My question is whether or not it's true that $(\mathbb{Z} * \mathbb{Z} )/ \mathbb{Z} = (\mathbb{Z} \times \mathbb{Z})/\mathbb{Z} = \mathbb{Z}$?
The problem I'm having in my head is trying to reconcile the following intuitions:
- That it should be the case that $$(\mathbb{Z} * \mathbb{Z}) / \mathbb{Z} = \langle \, a, b \mid b=1 \rangle = \langle a \rangle = \mathbb{Z}$$
- That the map $$ \begin{align} \phi : (\mathbb{Z} \times \mathbb{Z}) / \mathbb{Z} & \to \mathbb{Z} \\ (a,b) & \mapsto a \end{align}$$ should be a homomorphism such that $\ker(\phi) = \{ (0,b) | b \in \mathbb{Z} \} = \mathbb{Z}$
- That $\mathbb{Z} * \mathbb{Z} $ is much bigger and more complex than $\mathbb{Z} \times \mathbb{Z}$ and taking the quotient of the same set should not result in the same group (I'm not sure if this is a general result)

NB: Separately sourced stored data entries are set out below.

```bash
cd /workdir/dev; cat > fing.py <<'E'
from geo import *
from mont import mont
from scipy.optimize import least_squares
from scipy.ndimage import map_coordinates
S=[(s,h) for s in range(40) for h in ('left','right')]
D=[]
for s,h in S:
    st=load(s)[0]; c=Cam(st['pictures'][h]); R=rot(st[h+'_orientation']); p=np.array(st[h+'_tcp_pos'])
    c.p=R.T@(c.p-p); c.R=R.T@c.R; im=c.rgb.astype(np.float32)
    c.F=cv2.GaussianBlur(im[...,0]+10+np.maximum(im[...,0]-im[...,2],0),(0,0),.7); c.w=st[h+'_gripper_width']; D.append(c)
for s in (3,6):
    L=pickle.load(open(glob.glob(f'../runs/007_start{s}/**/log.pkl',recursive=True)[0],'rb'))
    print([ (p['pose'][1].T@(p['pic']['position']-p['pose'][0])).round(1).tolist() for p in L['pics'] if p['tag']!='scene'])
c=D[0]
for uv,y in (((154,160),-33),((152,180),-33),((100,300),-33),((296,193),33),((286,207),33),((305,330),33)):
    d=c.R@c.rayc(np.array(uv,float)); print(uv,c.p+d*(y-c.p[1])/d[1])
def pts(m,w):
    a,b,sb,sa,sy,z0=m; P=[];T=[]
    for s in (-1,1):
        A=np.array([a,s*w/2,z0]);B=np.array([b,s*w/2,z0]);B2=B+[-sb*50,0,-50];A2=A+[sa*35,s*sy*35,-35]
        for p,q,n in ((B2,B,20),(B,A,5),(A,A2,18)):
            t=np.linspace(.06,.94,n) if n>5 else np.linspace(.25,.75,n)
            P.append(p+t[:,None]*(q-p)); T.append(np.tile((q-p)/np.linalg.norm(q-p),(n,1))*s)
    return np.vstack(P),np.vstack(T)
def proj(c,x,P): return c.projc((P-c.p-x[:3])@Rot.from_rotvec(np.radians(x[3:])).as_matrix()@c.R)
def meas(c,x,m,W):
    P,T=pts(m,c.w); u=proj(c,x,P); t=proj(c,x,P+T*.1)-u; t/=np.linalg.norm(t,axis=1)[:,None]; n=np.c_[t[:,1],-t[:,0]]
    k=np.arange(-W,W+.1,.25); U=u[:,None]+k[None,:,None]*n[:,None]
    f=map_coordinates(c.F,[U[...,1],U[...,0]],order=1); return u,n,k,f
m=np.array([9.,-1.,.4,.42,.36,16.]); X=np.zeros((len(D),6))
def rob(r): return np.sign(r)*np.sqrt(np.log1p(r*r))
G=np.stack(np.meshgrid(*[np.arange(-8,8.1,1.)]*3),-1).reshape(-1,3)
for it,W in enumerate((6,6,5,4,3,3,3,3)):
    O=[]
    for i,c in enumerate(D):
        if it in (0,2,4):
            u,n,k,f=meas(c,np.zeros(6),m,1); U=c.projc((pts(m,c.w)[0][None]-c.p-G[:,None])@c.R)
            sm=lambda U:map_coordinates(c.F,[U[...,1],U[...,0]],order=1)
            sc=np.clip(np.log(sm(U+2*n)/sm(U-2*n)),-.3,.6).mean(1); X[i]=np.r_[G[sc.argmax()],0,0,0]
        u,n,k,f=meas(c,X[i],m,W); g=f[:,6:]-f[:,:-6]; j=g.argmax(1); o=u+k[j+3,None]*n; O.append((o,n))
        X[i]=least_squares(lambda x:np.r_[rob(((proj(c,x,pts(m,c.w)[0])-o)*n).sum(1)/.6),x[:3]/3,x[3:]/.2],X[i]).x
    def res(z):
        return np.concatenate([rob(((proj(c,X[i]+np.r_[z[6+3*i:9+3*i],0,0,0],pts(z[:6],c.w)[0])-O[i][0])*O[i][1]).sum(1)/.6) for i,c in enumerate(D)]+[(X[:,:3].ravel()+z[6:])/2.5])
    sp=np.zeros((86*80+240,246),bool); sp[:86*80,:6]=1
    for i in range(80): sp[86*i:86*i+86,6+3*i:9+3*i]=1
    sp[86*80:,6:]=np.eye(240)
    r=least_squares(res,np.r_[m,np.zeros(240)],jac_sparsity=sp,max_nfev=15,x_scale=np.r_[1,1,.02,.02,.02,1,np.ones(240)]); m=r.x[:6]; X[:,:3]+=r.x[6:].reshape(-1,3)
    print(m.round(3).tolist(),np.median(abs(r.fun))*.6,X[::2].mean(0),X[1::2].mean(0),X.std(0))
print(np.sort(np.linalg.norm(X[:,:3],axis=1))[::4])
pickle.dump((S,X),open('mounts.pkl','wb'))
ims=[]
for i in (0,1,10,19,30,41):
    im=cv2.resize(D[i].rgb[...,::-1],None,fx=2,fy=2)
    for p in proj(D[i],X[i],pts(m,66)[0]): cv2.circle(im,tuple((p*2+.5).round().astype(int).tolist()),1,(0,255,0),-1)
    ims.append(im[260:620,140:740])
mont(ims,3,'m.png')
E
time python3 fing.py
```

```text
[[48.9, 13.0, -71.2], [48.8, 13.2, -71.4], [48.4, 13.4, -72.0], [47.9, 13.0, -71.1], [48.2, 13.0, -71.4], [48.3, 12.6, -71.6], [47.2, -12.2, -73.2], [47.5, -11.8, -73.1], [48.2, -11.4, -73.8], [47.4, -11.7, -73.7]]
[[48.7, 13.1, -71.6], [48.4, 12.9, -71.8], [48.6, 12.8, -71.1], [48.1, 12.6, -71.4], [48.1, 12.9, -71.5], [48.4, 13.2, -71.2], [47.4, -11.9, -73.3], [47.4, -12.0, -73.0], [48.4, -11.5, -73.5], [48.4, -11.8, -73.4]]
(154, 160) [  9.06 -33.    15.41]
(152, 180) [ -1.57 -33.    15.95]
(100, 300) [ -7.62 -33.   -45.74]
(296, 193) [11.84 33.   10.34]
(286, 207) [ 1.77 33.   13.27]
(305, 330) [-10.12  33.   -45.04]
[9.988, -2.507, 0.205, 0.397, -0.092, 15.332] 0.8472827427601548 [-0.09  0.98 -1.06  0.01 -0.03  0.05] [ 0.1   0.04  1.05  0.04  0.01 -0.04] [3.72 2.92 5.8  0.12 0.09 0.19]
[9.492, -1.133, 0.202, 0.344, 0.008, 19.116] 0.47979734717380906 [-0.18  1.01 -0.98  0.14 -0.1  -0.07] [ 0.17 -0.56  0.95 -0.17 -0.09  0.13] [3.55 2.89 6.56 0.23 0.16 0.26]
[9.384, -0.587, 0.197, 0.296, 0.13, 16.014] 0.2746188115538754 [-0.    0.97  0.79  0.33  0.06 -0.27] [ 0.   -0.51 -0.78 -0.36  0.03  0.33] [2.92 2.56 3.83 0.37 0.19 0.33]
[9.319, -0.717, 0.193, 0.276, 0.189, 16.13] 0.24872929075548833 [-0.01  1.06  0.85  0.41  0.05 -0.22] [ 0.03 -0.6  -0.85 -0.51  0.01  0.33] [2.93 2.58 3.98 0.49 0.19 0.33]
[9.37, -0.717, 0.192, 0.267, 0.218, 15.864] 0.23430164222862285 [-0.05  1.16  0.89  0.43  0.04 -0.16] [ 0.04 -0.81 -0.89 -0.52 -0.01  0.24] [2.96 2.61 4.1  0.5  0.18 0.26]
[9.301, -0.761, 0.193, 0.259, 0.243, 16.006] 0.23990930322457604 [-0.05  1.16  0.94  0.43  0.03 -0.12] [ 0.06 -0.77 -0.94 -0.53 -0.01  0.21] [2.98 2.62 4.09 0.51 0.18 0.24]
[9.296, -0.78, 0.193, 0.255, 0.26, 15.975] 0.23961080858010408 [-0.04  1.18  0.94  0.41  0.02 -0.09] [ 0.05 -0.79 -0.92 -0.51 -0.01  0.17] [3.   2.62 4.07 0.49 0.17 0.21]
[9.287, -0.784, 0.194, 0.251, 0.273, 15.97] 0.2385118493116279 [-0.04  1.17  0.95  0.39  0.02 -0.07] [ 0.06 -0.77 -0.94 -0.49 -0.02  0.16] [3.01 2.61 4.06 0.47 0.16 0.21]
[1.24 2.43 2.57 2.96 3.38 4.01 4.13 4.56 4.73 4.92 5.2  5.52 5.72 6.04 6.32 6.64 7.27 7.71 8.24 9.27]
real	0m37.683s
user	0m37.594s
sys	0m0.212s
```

Now, I'm not sure if I have been a bit too liberal in notation and should more concretely describe how $\mathbb{Z}$ is a subgroup in the free and direct products i.e. rewriting $(\mathbb{Z} * \mathbb{Z}) / \mathbb{Z}$ as $ \langle a, b \rangle / \langle b \rangle$.
Either way I feel like i'm missing something fundamental how we take quotient groups and what those quotient groups tell us about the original group.